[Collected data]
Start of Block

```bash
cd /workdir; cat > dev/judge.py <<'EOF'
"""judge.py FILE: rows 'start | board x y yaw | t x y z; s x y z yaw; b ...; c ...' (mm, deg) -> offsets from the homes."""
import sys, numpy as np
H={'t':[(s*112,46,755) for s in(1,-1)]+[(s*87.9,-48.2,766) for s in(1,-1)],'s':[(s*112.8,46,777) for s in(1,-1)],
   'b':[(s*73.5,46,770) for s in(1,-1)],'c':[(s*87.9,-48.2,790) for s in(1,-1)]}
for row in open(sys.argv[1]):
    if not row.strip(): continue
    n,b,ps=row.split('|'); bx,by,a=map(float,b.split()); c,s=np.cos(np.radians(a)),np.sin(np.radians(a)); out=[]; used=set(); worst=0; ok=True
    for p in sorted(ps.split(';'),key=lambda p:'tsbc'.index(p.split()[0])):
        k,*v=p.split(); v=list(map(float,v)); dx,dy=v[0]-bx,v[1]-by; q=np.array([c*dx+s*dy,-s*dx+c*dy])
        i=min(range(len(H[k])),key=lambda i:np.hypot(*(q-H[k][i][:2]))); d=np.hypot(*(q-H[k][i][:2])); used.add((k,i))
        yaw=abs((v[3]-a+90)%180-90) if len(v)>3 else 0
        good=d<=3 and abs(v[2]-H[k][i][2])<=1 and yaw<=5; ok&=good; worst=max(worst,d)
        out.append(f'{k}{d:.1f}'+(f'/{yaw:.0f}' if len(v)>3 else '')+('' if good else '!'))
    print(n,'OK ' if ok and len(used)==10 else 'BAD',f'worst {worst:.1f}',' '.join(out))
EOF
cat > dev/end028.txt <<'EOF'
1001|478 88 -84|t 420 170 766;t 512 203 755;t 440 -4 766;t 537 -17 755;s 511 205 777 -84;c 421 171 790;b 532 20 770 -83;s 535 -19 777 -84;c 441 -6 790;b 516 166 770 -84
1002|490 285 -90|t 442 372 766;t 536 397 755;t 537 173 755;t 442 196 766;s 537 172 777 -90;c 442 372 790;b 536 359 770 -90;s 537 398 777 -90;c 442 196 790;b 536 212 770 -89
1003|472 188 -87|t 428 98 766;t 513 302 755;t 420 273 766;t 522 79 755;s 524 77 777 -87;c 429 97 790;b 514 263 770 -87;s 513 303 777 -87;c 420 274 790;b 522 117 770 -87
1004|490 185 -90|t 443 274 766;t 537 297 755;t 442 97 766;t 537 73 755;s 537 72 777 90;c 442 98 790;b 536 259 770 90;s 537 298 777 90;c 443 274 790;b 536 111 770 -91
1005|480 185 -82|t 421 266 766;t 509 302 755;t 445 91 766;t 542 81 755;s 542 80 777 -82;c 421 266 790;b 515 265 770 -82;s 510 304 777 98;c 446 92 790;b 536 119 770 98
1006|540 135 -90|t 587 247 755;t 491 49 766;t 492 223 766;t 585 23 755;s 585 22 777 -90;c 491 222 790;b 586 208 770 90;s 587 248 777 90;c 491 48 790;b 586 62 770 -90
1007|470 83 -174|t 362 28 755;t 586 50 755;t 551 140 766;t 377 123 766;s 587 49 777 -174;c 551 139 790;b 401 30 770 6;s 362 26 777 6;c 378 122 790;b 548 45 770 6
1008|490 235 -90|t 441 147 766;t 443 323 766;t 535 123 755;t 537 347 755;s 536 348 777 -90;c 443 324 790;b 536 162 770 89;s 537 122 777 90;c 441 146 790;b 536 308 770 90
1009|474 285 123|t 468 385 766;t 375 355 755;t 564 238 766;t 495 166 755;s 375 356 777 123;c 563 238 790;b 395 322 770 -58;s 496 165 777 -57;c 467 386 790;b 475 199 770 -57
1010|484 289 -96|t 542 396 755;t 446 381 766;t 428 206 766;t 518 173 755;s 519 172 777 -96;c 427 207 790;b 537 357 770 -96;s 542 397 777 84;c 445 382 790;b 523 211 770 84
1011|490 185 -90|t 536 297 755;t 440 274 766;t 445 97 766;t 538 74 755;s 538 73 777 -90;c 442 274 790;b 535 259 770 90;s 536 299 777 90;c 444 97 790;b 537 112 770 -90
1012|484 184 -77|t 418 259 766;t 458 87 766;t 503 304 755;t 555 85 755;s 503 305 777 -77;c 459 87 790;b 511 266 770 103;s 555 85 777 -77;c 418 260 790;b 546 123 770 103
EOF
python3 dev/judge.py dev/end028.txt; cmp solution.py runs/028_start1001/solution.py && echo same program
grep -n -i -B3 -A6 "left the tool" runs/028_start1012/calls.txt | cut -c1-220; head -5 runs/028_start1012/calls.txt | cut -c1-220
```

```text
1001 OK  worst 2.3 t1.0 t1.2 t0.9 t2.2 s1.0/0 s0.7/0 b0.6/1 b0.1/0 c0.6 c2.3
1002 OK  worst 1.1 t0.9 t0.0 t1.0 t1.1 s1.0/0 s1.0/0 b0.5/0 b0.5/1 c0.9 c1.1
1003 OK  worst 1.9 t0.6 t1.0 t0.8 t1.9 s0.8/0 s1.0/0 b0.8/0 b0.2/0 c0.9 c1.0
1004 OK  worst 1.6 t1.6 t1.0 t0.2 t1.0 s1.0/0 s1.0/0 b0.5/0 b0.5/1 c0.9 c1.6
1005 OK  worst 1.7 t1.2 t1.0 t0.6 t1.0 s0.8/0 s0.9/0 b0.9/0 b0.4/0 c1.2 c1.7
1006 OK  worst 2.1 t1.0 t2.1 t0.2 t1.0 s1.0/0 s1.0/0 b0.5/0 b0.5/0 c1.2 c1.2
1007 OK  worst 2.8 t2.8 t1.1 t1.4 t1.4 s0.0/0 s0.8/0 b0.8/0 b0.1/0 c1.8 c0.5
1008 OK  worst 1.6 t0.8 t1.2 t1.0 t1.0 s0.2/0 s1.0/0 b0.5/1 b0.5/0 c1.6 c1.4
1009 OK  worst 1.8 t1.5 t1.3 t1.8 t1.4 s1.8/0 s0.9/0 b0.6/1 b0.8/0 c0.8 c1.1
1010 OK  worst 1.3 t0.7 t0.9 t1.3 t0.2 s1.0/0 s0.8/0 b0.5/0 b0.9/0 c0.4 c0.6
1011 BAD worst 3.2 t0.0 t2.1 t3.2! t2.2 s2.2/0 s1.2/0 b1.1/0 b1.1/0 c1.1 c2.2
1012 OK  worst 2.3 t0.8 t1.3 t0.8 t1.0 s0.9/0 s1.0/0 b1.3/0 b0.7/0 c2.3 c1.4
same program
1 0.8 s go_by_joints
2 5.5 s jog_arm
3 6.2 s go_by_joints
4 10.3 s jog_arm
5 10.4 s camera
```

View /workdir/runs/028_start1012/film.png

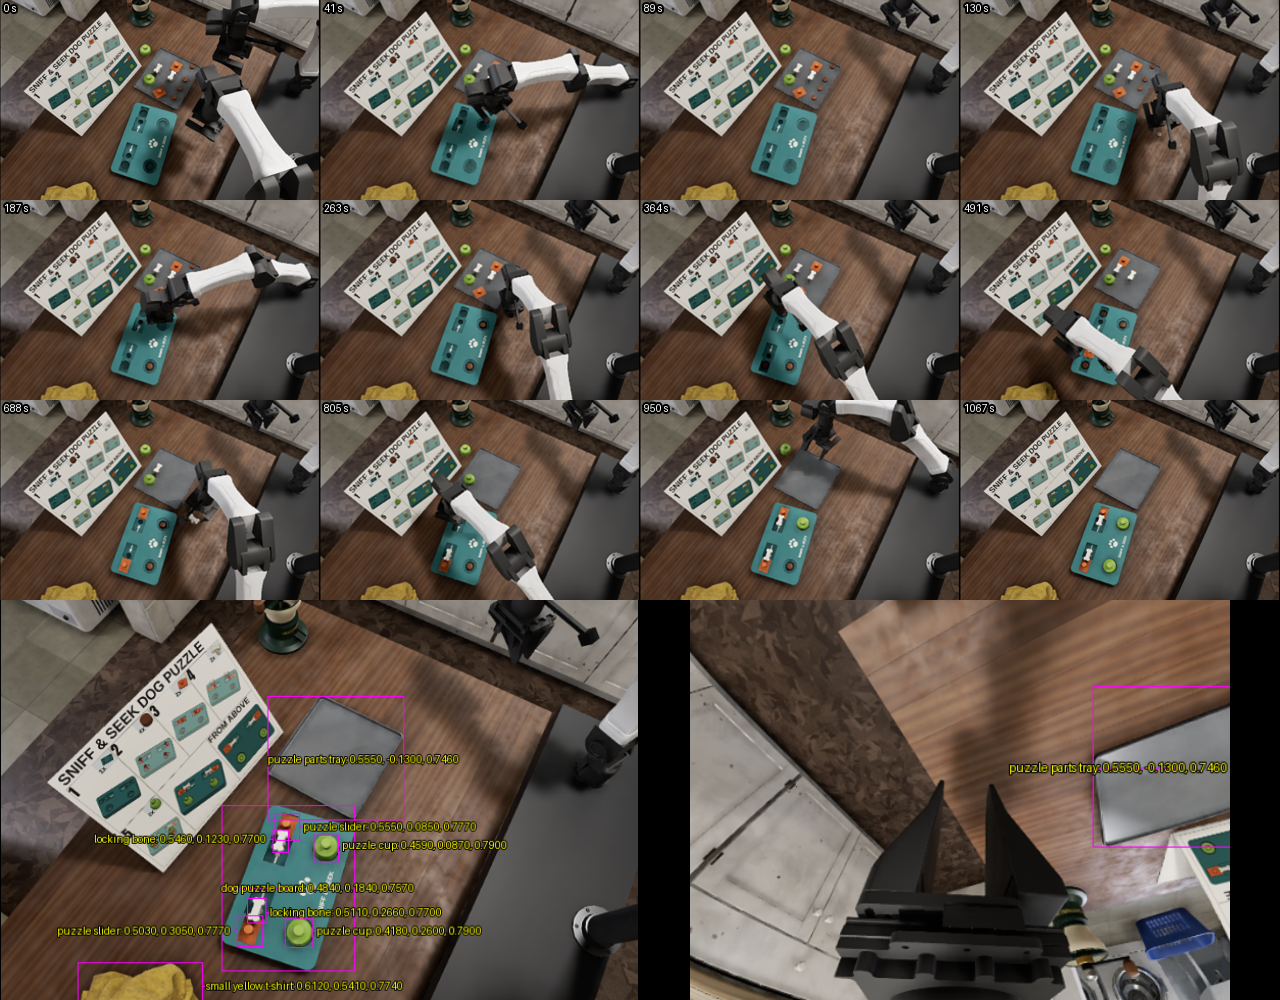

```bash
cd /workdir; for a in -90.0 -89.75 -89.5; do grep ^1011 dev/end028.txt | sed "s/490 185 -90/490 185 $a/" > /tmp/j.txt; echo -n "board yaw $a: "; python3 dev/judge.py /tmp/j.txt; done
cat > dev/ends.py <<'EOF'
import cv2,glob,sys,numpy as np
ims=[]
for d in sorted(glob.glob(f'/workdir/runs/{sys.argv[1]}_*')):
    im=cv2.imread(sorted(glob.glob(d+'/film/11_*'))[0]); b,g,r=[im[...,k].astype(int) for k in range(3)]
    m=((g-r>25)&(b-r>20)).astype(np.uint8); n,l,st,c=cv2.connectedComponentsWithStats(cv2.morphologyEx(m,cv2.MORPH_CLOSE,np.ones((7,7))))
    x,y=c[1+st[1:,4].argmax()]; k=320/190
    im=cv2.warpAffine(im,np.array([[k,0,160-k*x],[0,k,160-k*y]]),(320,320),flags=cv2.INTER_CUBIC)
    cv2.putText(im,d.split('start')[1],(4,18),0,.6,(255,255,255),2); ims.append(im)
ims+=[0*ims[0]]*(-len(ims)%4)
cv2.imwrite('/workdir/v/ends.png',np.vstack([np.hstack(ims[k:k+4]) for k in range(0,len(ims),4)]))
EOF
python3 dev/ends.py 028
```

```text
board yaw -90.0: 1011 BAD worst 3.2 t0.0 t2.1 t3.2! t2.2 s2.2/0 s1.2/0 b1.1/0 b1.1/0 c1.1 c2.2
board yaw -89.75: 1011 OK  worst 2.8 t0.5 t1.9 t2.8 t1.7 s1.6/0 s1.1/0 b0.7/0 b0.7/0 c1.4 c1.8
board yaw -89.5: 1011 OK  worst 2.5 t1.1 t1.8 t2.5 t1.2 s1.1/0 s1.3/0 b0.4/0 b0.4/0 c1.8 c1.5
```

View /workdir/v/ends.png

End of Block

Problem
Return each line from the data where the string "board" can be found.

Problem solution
"""judge.py FILE: rows 'start | board x y yaw | t x y z; s x y z yaw; b ...; c ...' (mm, deg) -> offsets from the homes."""
cd /workdir; for a in -90.0 -89.75 -89.5; do grep ^1011 dev/end028.txt | sed "s/490 185 -90/490 185 $a/" > /tmp/j.txt; echo -n "board yaw $a: "; python3 dev/judge.py /tmp/j.txt; done
board yaw -90.0: 1011 BAD worst 3.2 t0.0 t2.1 t3.2! t2.2 s2.2/0 s1.2/0 b1.1/0 b1.1/0 c1.1 c2.2
board yaw -89.75: 1011 OK  worst 2.8 t0.5 t1.9 t2.8 t1.7 s1.6/0 s1.1/0 b0.7/0 b0.7/0 c1.4 c1.8
board yaw -89.5: 1011 OK  worst 2.5 t1.1 t1.8 t2.5 t1.2 s1.1/0 s1.3/0 b0.4/0 b0.4/0 c1.8 c1.5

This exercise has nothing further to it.